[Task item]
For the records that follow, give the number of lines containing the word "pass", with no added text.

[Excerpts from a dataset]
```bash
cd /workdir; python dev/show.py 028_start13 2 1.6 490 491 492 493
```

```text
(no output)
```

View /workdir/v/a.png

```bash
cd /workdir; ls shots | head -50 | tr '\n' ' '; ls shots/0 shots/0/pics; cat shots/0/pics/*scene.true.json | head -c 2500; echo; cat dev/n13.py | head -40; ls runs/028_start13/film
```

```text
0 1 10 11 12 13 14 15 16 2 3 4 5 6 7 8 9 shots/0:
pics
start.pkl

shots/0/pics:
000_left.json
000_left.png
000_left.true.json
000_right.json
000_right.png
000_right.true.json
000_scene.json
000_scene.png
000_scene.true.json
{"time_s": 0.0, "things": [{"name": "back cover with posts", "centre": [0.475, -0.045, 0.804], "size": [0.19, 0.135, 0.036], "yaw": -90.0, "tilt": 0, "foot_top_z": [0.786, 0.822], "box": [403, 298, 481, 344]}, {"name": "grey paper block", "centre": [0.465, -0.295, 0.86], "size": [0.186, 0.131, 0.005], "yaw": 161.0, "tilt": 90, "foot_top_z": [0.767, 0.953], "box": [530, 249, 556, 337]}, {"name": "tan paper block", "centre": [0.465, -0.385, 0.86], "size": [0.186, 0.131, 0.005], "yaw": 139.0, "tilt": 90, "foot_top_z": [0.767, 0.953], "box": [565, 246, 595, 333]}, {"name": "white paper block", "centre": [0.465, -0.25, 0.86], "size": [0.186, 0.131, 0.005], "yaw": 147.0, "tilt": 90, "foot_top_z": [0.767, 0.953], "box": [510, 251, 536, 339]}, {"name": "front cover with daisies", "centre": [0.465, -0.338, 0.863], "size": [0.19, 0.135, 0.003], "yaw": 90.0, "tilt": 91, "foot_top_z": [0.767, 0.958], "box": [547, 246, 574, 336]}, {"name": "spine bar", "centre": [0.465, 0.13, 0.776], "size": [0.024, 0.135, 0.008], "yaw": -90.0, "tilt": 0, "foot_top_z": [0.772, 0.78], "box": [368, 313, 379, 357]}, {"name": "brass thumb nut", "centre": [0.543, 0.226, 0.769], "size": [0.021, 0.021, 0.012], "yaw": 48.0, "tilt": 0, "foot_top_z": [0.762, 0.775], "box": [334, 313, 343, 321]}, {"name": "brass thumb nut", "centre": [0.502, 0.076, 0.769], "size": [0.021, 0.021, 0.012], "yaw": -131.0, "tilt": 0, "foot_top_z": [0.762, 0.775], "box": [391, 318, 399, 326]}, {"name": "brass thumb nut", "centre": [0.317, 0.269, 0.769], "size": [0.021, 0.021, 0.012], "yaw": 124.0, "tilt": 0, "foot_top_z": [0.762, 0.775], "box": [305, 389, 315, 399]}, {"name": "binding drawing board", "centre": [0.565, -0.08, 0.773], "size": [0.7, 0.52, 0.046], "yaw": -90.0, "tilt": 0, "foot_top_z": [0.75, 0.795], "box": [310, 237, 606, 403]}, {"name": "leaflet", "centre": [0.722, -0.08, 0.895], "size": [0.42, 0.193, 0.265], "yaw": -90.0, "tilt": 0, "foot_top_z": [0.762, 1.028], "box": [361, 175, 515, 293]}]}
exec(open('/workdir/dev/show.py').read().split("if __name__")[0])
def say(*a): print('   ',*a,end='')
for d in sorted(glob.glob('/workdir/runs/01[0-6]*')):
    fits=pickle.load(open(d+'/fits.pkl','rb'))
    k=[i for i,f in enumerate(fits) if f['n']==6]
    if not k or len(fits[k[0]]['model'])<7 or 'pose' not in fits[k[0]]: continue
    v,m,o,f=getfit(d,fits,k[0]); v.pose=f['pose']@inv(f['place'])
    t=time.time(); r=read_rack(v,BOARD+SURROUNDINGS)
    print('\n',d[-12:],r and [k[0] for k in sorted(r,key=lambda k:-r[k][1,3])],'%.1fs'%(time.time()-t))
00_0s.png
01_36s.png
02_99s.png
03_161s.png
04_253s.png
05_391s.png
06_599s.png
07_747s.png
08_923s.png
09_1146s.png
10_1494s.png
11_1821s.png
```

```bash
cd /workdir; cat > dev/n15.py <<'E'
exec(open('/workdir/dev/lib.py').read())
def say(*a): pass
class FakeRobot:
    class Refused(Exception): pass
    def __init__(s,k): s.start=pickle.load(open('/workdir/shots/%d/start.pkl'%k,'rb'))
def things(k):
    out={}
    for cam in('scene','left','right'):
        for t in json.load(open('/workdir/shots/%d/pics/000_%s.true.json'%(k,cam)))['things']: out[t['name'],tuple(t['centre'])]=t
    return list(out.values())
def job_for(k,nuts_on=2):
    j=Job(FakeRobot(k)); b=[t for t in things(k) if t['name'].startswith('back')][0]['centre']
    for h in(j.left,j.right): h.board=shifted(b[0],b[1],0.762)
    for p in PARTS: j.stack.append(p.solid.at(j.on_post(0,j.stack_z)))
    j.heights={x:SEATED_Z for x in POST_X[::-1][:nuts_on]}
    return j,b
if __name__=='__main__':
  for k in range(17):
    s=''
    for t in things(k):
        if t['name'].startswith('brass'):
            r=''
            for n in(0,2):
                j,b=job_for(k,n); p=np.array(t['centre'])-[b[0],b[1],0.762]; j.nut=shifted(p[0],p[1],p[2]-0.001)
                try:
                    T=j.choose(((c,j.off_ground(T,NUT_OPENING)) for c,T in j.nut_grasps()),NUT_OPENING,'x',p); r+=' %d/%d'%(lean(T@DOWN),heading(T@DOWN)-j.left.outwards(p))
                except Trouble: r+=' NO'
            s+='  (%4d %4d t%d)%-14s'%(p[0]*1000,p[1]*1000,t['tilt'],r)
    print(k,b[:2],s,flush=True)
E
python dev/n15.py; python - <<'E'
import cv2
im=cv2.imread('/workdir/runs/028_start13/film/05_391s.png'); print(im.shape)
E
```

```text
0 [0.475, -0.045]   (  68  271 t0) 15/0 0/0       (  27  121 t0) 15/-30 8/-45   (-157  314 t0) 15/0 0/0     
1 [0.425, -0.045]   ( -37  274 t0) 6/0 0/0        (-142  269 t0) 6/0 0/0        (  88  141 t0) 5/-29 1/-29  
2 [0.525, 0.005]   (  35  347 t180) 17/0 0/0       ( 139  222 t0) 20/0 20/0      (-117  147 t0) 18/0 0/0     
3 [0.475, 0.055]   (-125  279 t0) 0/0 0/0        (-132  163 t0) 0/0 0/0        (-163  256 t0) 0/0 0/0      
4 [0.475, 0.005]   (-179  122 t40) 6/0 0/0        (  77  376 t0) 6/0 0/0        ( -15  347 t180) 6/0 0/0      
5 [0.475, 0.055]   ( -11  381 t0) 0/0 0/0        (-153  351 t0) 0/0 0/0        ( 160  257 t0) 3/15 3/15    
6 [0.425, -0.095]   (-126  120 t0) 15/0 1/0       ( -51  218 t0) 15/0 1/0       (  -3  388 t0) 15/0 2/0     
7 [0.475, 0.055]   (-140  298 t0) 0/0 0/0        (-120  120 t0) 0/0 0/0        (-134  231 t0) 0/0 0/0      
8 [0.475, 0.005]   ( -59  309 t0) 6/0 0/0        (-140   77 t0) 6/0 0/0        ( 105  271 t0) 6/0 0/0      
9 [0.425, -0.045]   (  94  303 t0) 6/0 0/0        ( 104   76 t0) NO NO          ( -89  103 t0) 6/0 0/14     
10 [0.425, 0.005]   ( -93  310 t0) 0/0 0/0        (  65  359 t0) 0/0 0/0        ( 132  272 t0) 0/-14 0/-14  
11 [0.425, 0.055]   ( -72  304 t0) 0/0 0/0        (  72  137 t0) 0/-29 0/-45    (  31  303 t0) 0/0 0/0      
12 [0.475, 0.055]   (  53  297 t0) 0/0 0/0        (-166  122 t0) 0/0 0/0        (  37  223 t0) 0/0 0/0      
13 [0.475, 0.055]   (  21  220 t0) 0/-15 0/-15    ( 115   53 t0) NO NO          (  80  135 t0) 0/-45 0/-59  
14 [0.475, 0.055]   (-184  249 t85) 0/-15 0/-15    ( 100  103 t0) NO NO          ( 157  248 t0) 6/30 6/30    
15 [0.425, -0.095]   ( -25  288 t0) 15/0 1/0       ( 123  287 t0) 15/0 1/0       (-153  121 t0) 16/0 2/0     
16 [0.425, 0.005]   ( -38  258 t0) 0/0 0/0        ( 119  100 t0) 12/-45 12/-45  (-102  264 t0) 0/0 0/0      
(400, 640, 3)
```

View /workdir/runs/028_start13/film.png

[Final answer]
2